From the table above, en_US.twitter.txt has the most number of lines, however since each tweet is relatively short, the Twitter word count is not as high as the Blogs word count. en_US.blogs.txt has the highest average word count per line and also the highest word count overall in the .txt file.

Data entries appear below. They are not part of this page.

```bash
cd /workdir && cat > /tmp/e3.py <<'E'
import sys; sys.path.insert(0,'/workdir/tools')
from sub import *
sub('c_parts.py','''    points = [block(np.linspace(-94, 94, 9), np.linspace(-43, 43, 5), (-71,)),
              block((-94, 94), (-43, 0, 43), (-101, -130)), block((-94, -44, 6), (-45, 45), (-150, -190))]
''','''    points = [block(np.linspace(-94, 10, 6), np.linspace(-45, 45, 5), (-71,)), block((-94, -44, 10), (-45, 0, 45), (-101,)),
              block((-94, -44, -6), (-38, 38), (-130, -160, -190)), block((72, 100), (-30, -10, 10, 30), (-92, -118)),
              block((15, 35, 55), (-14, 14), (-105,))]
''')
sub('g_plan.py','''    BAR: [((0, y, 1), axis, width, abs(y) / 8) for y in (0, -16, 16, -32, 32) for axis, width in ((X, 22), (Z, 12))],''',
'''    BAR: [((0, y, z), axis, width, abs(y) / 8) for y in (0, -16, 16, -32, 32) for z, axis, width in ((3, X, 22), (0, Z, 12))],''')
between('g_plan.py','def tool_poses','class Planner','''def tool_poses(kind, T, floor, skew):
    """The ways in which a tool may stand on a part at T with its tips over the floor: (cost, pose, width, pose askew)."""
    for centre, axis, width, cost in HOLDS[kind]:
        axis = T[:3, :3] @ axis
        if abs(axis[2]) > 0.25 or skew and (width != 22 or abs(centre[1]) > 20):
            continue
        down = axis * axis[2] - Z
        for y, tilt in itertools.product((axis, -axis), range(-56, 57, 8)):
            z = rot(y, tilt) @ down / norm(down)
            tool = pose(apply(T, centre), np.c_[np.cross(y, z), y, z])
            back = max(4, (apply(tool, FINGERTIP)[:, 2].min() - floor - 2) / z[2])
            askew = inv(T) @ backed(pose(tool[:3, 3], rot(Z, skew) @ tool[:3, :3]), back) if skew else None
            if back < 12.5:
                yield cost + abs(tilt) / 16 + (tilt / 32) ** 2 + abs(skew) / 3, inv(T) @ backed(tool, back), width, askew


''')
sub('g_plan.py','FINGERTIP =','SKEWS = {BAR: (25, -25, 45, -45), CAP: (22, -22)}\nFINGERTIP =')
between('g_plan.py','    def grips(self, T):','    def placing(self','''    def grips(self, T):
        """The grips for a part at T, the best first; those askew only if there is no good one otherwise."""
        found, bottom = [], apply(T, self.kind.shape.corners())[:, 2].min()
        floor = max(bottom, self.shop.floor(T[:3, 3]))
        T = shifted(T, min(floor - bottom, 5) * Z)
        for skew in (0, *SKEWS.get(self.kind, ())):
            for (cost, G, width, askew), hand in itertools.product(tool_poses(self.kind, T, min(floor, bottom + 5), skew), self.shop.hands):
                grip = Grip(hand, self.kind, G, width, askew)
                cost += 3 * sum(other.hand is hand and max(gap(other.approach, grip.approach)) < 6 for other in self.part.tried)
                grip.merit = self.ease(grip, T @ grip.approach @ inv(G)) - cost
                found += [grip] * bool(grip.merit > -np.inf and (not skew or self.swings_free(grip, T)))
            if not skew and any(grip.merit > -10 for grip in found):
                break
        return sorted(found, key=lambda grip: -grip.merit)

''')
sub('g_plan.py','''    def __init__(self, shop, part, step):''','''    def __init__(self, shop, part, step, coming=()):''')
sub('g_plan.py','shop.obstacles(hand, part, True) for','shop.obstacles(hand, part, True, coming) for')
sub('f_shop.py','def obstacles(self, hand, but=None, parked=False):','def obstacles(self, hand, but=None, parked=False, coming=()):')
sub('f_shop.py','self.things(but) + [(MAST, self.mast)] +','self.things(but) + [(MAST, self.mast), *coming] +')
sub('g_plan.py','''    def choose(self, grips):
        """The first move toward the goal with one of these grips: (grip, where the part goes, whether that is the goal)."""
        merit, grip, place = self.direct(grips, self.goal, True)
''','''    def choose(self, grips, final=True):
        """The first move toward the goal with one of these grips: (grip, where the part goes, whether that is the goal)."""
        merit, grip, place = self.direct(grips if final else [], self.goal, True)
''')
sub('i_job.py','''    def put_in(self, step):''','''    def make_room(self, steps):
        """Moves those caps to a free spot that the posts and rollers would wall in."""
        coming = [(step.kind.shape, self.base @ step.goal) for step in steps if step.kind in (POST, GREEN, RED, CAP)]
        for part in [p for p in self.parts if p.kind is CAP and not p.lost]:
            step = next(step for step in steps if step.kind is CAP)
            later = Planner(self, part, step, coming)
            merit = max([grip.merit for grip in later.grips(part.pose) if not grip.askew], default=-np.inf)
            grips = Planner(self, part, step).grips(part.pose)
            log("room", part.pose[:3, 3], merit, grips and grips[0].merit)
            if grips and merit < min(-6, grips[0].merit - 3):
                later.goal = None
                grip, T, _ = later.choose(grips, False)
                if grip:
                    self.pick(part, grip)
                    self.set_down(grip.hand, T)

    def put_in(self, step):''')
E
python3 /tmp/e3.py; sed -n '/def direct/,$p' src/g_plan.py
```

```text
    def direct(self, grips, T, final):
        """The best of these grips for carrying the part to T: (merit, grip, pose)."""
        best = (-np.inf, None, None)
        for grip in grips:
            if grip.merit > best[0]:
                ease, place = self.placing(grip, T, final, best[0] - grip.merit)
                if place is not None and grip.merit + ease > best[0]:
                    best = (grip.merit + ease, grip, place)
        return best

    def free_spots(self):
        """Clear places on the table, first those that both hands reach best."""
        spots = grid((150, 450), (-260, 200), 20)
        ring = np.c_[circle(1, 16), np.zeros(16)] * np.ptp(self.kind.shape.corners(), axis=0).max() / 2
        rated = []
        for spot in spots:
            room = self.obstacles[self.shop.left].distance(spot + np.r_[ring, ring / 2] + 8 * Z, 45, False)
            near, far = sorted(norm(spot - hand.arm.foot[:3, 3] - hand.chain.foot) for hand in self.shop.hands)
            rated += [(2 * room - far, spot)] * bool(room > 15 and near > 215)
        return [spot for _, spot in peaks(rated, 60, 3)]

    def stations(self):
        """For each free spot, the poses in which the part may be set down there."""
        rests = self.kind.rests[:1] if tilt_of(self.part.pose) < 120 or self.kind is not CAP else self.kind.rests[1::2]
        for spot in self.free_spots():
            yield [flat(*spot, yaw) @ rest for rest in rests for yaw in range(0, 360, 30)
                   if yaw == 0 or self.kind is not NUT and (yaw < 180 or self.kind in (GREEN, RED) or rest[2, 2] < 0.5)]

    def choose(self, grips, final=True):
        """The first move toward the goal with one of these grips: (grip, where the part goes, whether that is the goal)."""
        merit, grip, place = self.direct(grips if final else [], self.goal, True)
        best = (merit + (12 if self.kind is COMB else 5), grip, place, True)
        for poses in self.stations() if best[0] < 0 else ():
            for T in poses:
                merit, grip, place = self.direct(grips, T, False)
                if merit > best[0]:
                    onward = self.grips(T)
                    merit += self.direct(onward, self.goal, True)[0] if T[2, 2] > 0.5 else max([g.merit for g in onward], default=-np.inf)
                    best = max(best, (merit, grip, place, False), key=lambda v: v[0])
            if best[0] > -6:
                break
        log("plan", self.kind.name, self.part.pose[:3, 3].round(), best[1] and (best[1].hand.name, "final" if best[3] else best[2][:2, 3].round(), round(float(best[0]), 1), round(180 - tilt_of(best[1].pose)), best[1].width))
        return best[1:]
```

Remove profane words from each file

Profanity should be removed from each of the three files, since profane words will not be included in the prediction model. A list of profane words is obtained from: List of Profane Words

After the profane words are removed, calculations are performed to express the number of profane words removed from each file and what percentage of words are removed.

library(tm)

# Create list of profane words from the github link above
profane <- read.table("profanity.txt",sep="\n")$V1

# Remove profanities from News and calculate the number of profanities removed. Additionally, express the number of 
# profanities removed as a percentage 
USNews_all_NoProf <- removeWords(USNews_all,profane)
numWordsNews_NoProf <- sum(sapply(strsplit(USNews_all_NoProf,"\\s+"), length))
numWordsNews_removed <- numWordsNews - numWordsNews_NoProf
numWordsNews_Premoved <- numWordsNews_removed/numWordsNews*100

# Remove profanities from Blogs and calculate the number of profanities removed. Additionally, express the number of 
# profanities removed as a percentage 
USBlogs_all_NoProf <- removeWords(USBlogs_all,profane)
numWordsBlogs_NoProf <- sum(sapply(strsplit(USBlogs_all_NoProf,"\\s+"), length))
numWordsBlogs_removed <- numWordsBlogs - numWordsBlogs_NoProf
numWordsBlogs_Premoved <- numWordsBlogs_removed/numWordsBlogs*100

# Remove profanities from Twitter and calculate the number of profanities removed. Additionally, express the number of 
# profanities removed as a percentage 
USTwitter_all_NoProf <- removeWords(USTwitter_all,profane)
numWordsTwitter_NoProf <- sum(sapply(strsplit(USTwitter_all_NoProf,"\\s+"), length))
numWordsTwitter_removed <- numWordsTwitter - numWordsTwitter_NoProf
numWordsTwitter_Premoved <- numWordsTwitter_removed/numWordsTwitter*100

Create a table of the number of profane words removed in each file, expressed as an absolute number and also as a percentage of the original number of words:

# Make a table of profanities removed and percentage removed for each of the three files
numWords <- matrix(c(numWordsNews_removed,numWordsBlogs_removed,numWordsTwitter_removed,numWordsNews_Premoved,numWordsBlogs_Premoved,numWordsTwitter_Premoved),ncol=2, byrow=FALSE)
colnames(numWords) <- c("Words Removed","Percent Removed (%)")
rownames(numWords) <- c("News","Blogs","Twitter")
numWords <- as.table(format(numWords,scientific=FALSE,digits=1))
numWords
##         Words Removed Percent Removed (%)
## News      470.00          0.02           
## Blogs   18073.00          0.05           
## Twitter 72927.00          0.24

From the above table, as expected there are very few profane words removed from en_US.news.txt and en_US.blogs.txt, but a relatively high 0.24% of words classified as profanity have been removed from en_US.twitter.txt. This is most likely due to News and Blog sites containing more professional content where there are less profanities used.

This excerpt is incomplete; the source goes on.